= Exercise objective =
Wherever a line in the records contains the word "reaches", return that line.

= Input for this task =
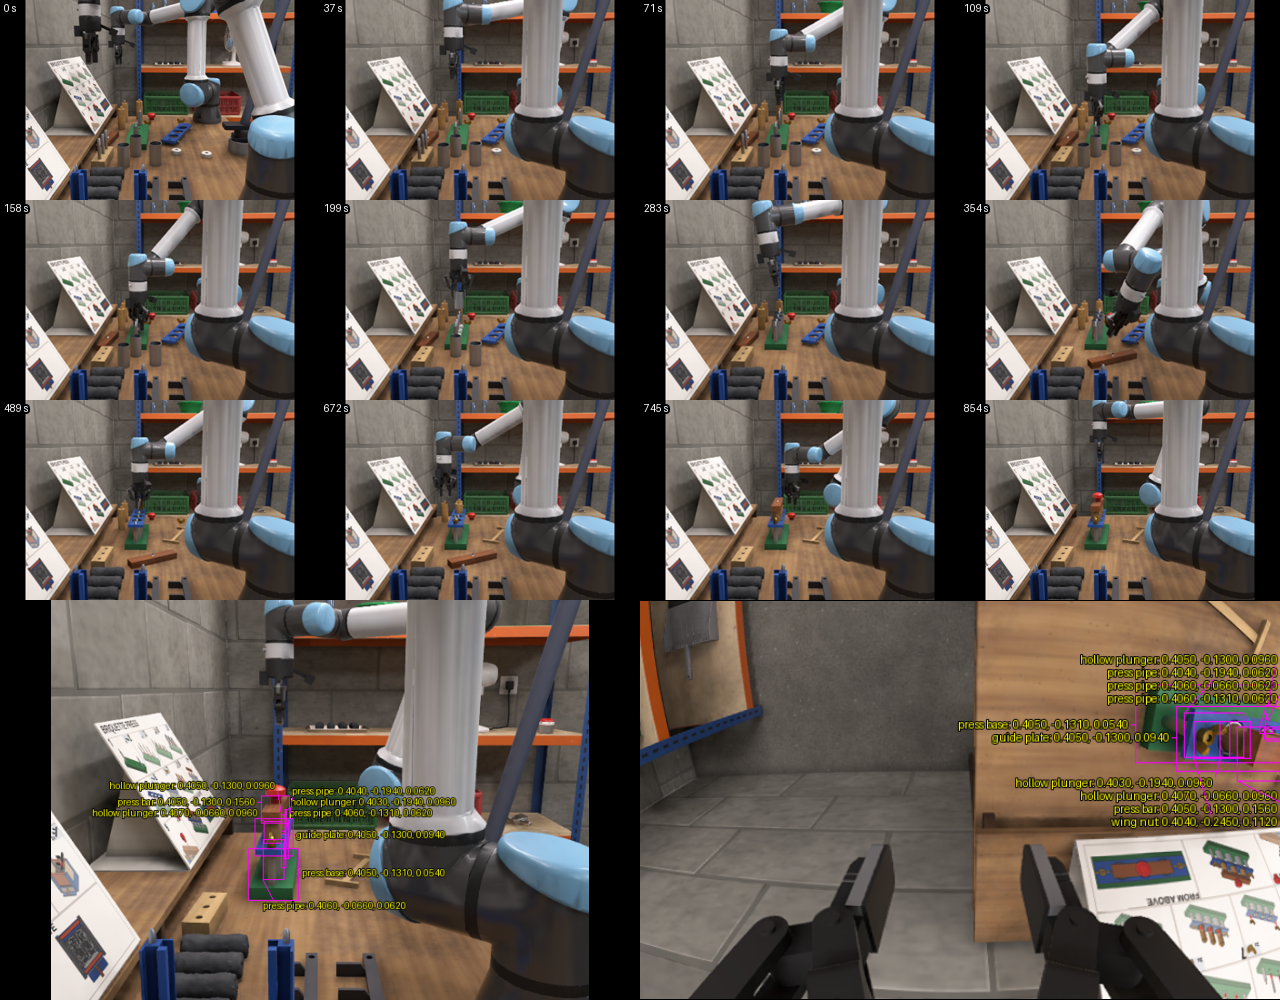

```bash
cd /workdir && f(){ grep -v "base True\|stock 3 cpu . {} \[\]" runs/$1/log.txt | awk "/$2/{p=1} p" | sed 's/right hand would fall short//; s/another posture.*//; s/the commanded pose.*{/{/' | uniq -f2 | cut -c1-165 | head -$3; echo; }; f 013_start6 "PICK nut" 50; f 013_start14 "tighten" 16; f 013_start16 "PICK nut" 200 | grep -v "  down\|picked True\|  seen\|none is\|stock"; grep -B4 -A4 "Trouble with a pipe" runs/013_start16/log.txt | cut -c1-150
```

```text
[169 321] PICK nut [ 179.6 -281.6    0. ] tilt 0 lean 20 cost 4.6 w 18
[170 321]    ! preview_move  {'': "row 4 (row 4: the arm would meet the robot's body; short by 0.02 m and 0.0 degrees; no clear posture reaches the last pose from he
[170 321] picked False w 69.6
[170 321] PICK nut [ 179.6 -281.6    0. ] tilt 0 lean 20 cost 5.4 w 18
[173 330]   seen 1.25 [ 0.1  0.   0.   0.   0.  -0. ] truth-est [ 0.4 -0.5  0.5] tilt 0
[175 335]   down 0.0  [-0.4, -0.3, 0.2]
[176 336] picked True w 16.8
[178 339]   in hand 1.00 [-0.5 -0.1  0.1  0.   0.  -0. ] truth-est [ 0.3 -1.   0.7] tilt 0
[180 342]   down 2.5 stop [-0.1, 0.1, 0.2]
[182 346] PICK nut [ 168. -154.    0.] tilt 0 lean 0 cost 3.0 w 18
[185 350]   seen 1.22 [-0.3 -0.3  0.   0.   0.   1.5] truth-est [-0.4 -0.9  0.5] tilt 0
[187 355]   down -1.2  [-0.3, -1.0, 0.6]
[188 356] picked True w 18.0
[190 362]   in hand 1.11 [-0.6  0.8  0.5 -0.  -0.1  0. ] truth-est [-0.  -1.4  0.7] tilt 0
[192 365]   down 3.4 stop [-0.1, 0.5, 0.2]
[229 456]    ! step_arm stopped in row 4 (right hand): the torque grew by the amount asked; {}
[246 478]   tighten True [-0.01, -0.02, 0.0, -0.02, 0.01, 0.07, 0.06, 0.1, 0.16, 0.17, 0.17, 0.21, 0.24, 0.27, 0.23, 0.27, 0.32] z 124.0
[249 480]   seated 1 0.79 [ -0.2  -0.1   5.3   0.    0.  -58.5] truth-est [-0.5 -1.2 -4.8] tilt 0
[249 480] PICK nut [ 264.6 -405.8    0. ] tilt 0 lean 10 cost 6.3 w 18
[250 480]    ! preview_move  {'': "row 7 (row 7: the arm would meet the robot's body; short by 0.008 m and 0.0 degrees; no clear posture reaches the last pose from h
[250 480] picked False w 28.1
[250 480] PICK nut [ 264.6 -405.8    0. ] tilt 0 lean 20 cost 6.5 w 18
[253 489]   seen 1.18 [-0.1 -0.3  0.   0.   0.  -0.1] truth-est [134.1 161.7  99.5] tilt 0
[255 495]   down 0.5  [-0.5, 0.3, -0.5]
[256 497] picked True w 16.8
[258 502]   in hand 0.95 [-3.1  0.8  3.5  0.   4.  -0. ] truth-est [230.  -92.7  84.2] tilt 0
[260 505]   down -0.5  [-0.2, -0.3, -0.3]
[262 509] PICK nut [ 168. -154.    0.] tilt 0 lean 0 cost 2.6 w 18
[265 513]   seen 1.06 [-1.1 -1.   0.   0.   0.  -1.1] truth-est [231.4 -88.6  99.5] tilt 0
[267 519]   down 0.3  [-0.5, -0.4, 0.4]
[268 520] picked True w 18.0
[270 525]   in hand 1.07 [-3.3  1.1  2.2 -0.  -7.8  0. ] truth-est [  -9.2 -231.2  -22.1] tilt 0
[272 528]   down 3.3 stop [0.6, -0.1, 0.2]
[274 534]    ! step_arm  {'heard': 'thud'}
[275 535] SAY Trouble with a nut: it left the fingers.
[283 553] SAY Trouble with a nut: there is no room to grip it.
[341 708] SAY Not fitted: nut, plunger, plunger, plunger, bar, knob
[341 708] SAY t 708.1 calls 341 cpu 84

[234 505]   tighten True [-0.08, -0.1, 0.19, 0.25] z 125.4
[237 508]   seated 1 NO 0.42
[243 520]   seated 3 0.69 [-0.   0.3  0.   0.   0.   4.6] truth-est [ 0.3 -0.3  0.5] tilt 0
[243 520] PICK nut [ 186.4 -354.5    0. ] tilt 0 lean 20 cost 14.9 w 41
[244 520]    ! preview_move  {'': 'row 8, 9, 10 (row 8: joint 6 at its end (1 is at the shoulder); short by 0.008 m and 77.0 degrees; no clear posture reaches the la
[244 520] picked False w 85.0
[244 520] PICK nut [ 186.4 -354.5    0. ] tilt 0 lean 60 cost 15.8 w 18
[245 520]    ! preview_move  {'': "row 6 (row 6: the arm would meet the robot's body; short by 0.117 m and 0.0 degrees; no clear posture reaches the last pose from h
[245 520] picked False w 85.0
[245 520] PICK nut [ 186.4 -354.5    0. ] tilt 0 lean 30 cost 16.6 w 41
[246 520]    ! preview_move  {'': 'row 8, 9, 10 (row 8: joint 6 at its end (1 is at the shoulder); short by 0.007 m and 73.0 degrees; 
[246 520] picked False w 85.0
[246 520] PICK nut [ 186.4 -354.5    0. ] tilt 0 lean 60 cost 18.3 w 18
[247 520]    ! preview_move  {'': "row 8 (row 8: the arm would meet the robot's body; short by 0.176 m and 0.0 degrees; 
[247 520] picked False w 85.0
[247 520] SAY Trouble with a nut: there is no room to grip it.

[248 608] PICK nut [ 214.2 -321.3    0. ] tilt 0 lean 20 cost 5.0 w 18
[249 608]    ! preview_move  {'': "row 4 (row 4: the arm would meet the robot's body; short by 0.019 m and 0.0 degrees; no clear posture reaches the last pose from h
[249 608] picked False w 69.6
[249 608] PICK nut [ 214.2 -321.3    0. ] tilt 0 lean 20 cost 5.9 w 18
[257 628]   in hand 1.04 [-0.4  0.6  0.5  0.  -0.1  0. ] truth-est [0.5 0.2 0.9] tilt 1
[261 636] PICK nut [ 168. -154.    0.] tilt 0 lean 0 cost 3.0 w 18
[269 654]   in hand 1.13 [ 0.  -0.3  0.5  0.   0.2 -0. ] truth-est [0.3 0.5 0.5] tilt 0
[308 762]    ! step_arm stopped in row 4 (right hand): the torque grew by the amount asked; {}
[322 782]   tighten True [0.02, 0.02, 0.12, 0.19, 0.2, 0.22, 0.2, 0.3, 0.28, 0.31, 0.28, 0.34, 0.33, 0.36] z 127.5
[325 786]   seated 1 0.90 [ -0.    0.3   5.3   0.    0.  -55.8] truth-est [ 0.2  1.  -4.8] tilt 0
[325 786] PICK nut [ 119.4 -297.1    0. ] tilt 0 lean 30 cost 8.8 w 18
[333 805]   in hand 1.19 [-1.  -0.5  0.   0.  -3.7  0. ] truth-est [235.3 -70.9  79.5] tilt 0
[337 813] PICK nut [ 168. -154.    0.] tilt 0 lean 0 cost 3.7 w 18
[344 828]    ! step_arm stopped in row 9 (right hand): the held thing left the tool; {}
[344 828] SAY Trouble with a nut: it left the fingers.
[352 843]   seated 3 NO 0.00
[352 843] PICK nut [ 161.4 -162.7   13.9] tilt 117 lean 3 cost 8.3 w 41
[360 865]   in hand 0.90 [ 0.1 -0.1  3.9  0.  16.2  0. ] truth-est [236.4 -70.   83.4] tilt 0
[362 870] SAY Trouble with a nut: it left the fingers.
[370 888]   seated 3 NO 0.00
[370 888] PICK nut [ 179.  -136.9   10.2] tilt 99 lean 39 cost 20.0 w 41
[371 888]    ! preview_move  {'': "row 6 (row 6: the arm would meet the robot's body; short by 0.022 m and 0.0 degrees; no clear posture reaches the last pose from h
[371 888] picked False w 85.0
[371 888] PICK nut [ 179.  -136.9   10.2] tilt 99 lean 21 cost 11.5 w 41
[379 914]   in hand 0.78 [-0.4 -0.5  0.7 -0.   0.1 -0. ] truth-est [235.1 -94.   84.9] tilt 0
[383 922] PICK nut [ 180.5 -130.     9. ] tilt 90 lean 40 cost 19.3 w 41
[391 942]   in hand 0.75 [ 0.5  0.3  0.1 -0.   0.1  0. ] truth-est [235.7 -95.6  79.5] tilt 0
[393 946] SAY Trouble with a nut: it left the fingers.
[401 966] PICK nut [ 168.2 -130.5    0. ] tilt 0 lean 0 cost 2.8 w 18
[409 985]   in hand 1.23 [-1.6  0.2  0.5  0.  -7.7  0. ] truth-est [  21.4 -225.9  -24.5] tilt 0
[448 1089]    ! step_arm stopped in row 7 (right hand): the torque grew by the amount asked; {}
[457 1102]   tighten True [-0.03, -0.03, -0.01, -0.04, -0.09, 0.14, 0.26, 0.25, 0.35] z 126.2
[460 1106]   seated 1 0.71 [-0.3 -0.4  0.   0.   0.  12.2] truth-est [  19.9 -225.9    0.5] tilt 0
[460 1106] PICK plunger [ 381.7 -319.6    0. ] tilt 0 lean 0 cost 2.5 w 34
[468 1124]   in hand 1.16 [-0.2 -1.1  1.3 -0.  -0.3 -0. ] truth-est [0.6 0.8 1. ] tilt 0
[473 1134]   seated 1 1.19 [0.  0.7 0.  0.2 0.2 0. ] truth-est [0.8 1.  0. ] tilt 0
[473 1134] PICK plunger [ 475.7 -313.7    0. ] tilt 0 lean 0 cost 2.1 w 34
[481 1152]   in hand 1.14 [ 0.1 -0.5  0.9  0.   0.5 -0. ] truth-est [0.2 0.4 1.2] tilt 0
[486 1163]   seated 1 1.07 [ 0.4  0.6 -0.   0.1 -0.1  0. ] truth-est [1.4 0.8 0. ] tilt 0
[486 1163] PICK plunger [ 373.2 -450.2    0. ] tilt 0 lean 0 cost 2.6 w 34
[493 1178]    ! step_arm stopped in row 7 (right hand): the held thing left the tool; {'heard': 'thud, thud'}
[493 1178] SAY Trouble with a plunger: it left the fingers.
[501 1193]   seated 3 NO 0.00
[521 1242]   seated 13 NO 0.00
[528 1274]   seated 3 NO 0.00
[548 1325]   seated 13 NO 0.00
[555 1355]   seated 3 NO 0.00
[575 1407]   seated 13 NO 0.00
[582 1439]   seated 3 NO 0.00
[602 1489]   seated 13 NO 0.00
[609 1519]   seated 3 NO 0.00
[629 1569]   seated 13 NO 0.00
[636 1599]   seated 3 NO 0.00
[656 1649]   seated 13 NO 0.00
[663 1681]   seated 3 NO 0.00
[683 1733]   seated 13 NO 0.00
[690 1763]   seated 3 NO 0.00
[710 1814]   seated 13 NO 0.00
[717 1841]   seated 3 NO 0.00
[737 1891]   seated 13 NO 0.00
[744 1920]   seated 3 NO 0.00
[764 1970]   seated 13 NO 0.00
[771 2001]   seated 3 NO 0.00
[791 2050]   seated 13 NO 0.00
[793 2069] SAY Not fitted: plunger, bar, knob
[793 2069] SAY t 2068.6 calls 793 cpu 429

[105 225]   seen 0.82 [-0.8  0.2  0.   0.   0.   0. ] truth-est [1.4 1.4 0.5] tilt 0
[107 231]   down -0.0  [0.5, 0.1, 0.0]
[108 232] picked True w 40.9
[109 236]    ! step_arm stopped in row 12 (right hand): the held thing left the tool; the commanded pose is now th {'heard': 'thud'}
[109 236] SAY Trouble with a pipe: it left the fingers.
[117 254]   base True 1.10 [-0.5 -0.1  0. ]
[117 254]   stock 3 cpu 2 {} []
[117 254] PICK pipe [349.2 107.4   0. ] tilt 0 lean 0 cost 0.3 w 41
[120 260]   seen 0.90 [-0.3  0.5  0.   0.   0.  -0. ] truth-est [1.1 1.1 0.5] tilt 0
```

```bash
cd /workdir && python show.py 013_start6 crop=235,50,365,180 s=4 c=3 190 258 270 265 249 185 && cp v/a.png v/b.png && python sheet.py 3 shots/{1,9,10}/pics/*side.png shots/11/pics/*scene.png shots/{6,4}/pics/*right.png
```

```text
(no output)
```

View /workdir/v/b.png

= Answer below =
[170 321]    ! preview_move  {'': "row 4 (row 4: the arm would meet the robot's body; short by 0.02 m and 0.0 degrees; no clear posture reaches the last pose from he
[250 480]    ! preview_move  {'': "row 7 (row 7: the arm would meet the robot's body; short by 0.008 m and 0.0 degrees; no clear posture reaches the last pose from h
[244 520]    ! preview_move  {'': 'row 8, 9, 10 (row 8: joint 6 at its end (1 is at the shoulder); short by 0.008 m and 77.0 degrees; no clear posture reaches the la
[245 520]    ! preview_move  {'': "row 6 (row 6: the arm would meet the robot's body; short by 0.117 m and 0.0 degrees; no clear posture reaches the last pose from h
[249 608]    ! preview_move  {'': "row 4 (row 4: the arm would meet the robot's body; short by 0.019 m and 0.0 degrees; no clear posture reaches the last pose from h
[371 888]    ! preview_move  {'': "row 6 (row 6: the arm would meet the robot's body; short by 0.022 m and 0.0 degrees; no clear posture reaches the last pose from h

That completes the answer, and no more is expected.